Aquel era el duodécimo depósito desde su nombramiento y el Bibliotecario lo hizo con auténtica devoción. Había seguido al pie de la letra el sistema de trabajo indicado por su mentor hacía un año. Se aseguraba de que estaba solo y nadie le seguía, y también recorría una ruta intrincada desde su casa hasta el lugar de lanzamiento. El paquete se presentaba exactamente conforme a las especificaciones, con su formato preciso. No hablaba con nadie de aquella tarea y conservaba su puesto de trabajo.
Respetaba las instrucciones de la carta y nunca se demoraba en el lugar del depósito. El viejo almacén pesquero estaba lejos, oculto entre los árboles que crecían a un lado del puerto. Se aseguró de que el armario estaba bien cerrado y se dirigió hacia la arboleda, donde tomó el camino de regreso a la ciudad.

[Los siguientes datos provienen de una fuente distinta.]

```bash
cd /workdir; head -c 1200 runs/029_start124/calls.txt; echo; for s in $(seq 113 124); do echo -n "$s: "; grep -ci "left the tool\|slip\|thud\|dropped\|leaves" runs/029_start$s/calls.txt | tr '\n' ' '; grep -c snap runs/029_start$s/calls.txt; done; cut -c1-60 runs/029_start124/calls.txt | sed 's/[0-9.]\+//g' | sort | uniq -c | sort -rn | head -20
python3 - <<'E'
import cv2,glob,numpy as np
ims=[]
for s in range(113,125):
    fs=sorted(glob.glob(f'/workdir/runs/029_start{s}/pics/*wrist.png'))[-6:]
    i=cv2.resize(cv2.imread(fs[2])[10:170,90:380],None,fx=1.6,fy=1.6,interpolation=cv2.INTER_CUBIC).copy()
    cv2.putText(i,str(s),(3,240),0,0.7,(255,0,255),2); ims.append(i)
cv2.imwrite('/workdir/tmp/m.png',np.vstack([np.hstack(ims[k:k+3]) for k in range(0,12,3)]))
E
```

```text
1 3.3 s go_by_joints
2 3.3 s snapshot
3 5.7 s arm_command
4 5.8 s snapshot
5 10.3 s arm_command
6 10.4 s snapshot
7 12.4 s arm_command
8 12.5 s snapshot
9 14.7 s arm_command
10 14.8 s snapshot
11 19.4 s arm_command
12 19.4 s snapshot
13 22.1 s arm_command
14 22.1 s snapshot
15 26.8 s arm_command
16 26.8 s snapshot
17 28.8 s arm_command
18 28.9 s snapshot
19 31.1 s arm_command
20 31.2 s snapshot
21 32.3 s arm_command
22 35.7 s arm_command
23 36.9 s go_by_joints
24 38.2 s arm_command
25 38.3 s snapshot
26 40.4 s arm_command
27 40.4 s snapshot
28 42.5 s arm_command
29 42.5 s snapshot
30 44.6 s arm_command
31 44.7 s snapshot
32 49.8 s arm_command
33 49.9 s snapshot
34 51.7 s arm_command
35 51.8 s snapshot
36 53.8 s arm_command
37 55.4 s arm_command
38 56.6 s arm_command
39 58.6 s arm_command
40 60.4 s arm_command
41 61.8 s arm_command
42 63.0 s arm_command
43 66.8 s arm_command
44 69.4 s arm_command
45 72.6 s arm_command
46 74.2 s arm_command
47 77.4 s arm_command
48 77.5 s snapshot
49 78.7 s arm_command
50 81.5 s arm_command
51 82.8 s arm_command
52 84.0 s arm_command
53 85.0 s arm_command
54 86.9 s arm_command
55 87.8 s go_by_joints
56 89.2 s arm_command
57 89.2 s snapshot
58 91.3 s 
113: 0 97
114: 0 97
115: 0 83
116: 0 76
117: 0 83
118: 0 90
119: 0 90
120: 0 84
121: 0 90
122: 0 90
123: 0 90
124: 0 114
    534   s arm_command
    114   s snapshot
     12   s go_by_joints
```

Había alcanzado una noble meta otro mes más. El corazón del Bibliotecario se henchía de orgullo cada vez que participaba en un proyecto tan antiguo, cuyos detalles jamás llegaría a conocer en su totalidad.
En vuelo sobre el aeropuerto internacional
St. Paul (Minneapolis), 9.46 p.m. CST
«Usa esa mente historicista tuya, Emily». El consejo con que cerraba la última de sus misivas ponía la pelota en la cancha de Emily, a quien obligaba a realizar una investigación como es debido para descifrar las instrucciones. El maestro seguía siendo un docente de los pies a la cabeza incluso después de muerto y pedía a sus alumnos respuestas que exigían esfuerzo en vez de ponerse a criticarlos por haberse convertido en depósitos inmerecidos y no solicitados de saber.
«Y eso me parece muy sorprendente», pensó en su fuero interno. Emily profesaba admiración por los instintos de sus mejores profesores, pero le habría alegrado mucho disponer de la información necesaria sin necesidad de romperse la cabeza. Su entusiasmo era cada vez mayor y sobrellevaba muy mal la falta de detalles.